Sarah (Lena Headey) wakes up in the hospital after being shot last episode, then busts out under the hallucinated admonitions of One True Love Kyle Reese (Jonathan Jackson). She gives Derek Reese (Brian Austin Green) a call, revealing the high-tech warehouse she found in the desert and ordering him to dispose of the evidence she left behind there. He's sitting in the waiting room of another hospital with John (Thomas Dekker) and Cameron (Summer Glau), waiting for news on Riley (Leven Rambin) who tried to kill herself last episode. They stay, Derek goes.
Sarah abducts a female doctor (Laura Regan) named Burnett in the hospital parking lot and takes her to a hotel room to work on her wounded leg.
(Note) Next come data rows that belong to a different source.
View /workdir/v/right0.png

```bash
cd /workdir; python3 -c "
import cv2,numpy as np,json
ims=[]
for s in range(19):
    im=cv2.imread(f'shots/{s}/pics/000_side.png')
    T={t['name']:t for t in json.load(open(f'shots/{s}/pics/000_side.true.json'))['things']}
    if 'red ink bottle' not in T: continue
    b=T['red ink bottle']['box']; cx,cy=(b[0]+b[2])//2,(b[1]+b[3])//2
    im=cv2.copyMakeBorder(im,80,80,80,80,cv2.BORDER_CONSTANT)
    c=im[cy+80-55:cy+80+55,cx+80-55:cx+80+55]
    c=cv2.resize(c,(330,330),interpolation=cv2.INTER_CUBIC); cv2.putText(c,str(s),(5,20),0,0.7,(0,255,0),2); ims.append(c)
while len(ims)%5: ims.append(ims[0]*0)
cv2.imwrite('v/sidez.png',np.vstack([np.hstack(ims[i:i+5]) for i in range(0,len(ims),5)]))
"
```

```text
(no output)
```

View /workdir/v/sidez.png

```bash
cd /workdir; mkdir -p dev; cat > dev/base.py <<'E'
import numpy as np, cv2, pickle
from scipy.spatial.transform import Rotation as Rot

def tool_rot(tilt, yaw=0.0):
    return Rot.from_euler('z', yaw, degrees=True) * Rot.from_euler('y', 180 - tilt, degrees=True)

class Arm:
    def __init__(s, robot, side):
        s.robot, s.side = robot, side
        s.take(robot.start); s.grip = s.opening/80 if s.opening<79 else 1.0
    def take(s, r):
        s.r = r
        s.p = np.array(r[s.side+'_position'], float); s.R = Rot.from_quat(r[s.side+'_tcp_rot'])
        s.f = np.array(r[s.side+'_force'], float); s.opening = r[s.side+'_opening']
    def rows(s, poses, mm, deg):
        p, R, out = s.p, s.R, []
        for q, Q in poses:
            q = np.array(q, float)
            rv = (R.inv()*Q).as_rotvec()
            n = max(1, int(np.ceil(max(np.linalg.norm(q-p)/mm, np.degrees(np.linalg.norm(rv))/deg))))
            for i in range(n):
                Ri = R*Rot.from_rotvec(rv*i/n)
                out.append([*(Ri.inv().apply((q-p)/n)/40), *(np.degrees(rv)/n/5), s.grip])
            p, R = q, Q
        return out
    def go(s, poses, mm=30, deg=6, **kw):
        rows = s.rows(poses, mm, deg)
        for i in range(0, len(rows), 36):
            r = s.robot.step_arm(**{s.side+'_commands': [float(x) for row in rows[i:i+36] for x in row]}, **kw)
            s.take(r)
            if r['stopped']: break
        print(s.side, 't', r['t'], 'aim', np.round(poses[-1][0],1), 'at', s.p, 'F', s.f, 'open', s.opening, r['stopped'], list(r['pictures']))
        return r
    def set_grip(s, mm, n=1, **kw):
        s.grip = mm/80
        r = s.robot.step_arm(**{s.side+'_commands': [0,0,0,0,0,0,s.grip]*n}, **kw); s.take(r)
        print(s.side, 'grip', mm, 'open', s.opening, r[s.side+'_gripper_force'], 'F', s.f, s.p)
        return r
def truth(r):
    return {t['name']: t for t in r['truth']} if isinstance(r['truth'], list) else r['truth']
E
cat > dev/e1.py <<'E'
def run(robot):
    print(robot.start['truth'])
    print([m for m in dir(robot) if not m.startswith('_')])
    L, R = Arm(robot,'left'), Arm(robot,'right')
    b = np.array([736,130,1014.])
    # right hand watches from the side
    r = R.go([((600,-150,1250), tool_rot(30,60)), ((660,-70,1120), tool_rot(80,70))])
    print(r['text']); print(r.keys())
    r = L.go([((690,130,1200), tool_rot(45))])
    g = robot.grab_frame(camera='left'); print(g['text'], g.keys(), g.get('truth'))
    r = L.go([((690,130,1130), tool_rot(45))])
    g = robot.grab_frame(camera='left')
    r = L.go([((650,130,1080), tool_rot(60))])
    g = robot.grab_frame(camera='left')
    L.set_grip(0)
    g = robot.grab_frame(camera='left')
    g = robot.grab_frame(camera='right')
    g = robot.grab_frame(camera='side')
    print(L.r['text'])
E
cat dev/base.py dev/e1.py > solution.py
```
The woman can't remove the bullet, however, and convinces Sarah to head back to the hospital for proper care. After sneaking into the morgue using an ambulance gurney, Sarah surrenders her gun and allows Dr. Burnett to put her under.
Down in the bowels of Zeira Corp, John Henry (Garret Dillahunt) tells Ellison (Richard T. Jones) how much it has learned about its new body--its arrival in 1999 as Cromartie, its imitation of actor George Lazlo, its massacre of the FBI agents at the end of Season One--which it obtained by Google-searching Ellison's name. When Weaver (Shirley Manson) speaks to John Henry, it reveals that it knows what she really is. She tells it that everything she does, she does for it, then high-tails it to the warehouse in the desert and proceeds to butcher everyone in sight before blowing the place sky high.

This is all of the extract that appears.